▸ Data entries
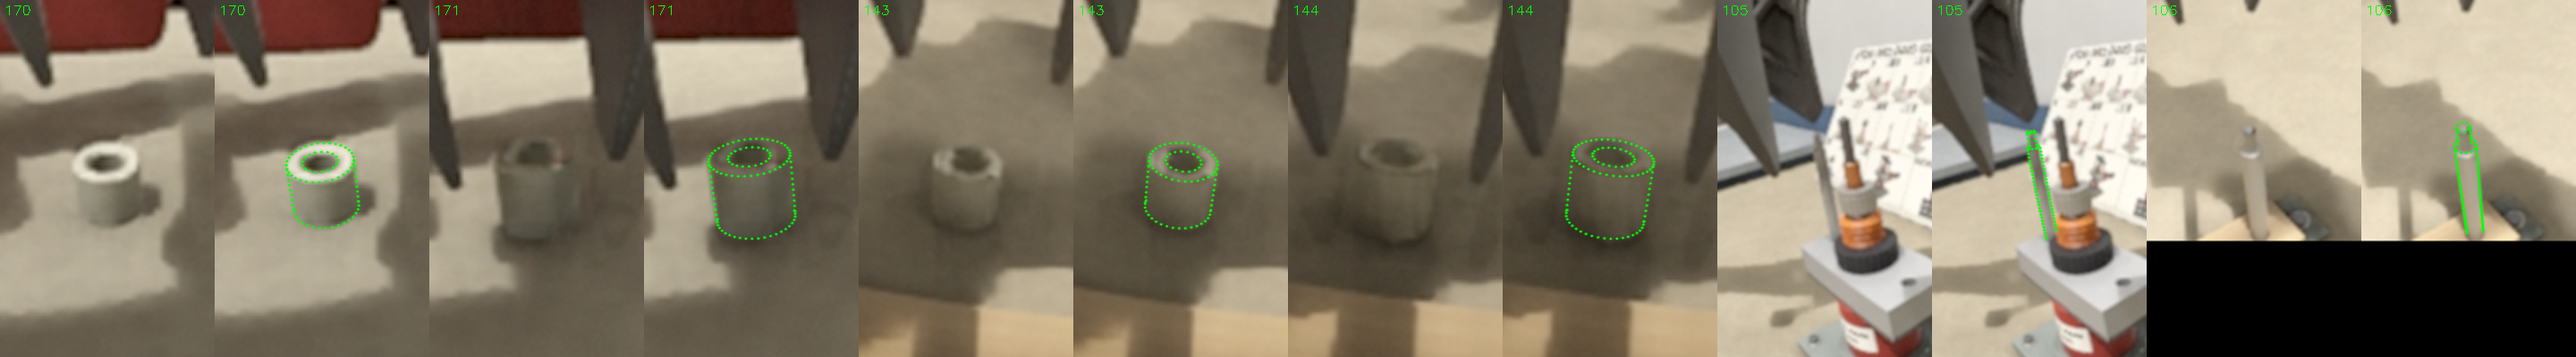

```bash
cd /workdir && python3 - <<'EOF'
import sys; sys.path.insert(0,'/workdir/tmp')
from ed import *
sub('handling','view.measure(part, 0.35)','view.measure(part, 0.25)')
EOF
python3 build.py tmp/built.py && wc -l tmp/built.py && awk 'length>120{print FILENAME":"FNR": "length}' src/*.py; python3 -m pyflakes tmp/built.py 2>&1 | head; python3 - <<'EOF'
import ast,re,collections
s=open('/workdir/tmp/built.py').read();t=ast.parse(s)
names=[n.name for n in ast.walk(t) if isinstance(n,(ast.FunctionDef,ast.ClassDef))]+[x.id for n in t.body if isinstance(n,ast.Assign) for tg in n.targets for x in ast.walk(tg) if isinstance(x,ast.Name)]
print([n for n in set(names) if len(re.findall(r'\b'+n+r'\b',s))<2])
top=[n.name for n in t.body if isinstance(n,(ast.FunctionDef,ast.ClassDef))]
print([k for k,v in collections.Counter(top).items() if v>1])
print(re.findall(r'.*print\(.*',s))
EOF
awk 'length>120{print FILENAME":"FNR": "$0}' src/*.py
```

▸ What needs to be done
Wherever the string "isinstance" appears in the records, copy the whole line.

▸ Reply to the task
names=[n.name for n in ast.walk(t) if isinstance(n,(ast.FunctionDef,ast.ClassDef))]+[x.id for n in t.body if isinstance(n,ast.Assign) for tg in n.targets for x in ast.walk(tg) if isinstance(x,ast.Name)]
top=[n.name for n in t.body if isinstance(n,(ast.FunctionDef,ast.ClassDef))]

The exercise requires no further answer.